In order to make a sufficiently wide opening, it sufficed to dislodge one course of stone below the window. When the mother heard the picks and crowbars mining her fortress, she uttered a terrible cry; then she began to stride about her cell with frightful swiftness, a wild beasts' habit which her cage had imparted to her. She no longer said anything, but her eyes flamed. The soldiers were chilled to the very soul.

All at once she seized her paving stone, laughed, and hurled it with both fists upon the workmen. The stone, badly flung (for her hands trembled), touched no one, and fell short under the feet of Tristan's horse. She gnashed her teeth.

In the meantime, although the sun had not yet risen, it was broad daylight; a beautiful rose color enlivened the ancient, decayed chimneys of the Pillar-House. It was the hour when the earliest windows of the great city open joyously on the roofs.
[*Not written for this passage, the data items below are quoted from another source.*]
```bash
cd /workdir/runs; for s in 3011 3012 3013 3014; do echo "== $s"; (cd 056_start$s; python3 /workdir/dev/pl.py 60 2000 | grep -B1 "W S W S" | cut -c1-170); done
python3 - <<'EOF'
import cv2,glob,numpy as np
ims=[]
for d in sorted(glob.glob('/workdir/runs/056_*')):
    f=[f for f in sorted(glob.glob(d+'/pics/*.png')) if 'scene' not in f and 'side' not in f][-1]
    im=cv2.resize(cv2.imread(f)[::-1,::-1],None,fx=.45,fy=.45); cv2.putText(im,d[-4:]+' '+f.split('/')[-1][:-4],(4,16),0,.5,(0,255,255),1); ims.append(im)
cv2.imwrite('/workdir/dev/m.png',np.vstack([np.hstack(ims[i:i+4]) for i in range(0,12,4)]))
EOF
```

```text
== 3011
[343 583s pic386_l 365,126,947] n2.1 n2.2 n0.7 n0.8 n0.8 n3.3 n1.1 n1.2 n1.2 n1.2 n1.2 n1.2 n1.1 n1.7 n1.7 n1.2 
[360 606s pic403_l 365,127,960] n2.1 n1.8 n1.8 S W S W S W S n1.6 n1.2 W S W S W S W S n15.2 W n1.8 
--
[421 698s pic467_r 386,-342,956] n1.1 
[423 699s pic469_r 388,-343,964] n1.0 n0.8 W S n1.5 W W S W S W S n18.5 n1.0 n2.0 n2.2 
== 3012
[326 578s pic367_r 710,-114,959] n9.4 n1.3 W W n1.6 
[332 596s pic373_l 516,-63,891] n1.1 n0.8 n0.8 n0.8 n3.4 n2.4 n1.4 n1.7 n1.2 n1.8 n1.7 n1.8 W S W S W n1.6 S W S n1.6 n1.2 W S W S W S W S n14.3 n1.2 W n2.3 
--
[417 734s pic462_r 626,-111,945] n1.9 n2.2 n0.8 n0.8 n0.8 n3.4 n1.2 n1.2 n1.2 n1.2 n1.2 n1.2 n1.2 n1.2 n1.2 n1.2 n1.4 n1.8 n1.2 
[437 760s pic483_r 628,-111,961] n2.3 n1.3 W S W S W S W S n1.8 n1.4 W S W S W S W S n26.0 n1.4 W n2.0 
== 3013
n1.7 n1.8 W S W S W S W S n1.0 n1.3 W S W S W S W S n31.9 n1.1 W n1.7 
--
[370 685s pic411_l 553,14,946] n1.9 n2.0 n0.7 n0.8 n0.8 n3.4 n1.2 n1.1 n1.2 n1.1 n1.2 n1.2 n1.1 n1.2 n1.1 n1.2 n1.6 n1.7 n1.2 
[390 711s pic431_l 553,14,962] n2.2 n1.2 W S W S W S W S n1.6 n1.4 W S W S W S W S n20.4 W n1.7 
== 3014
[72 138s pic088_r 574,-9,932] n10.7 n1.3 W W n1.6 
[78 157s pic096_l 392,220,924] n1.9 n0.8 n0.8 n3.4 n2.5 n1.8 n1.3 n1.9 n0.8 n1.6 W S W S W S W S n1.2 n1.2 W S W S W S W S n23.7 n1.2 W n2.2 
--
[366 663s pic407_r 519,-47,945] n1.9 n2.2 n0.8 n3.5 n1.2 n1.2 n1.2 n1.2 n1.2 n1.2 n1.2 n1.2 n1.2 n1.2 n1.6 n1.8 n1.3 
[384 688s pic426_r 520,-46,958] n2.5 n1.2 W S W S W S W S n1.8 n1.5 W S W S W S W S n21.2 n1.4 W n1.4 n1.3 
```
Some workmen, a few fruit-sellers on their way to the markets on their asses, began to traverse the Grève; they halted for a moment before this group of soldiers clustered round the Rat-Hole, stared at it with an air of astonishment and passed on.

The recluse had gone and seated herself by her daughter, covering her with her body, in front of her, with staring eyes, listening to the poor child, who did not stir, but who kept murmuring in a low voice, these words only, "Phœbus! Phœbus!" In proportion as the work of the demolishers seemed to advance, the mother mechanically retreated, and pressed the young girl closer and closer to the wall. All at once, the recluse beheld the stone (for she was standing guard and never took her eyes from it), move, and she heard Tristan's voice encouraging the workers. Then she aroused from the depression into which she had fallen during the last few moments, cried out, and as she spoke, her voice now rent the ear like a saw, then stammered as though all kind of maledictions were pressing to her lips to burst forth at once.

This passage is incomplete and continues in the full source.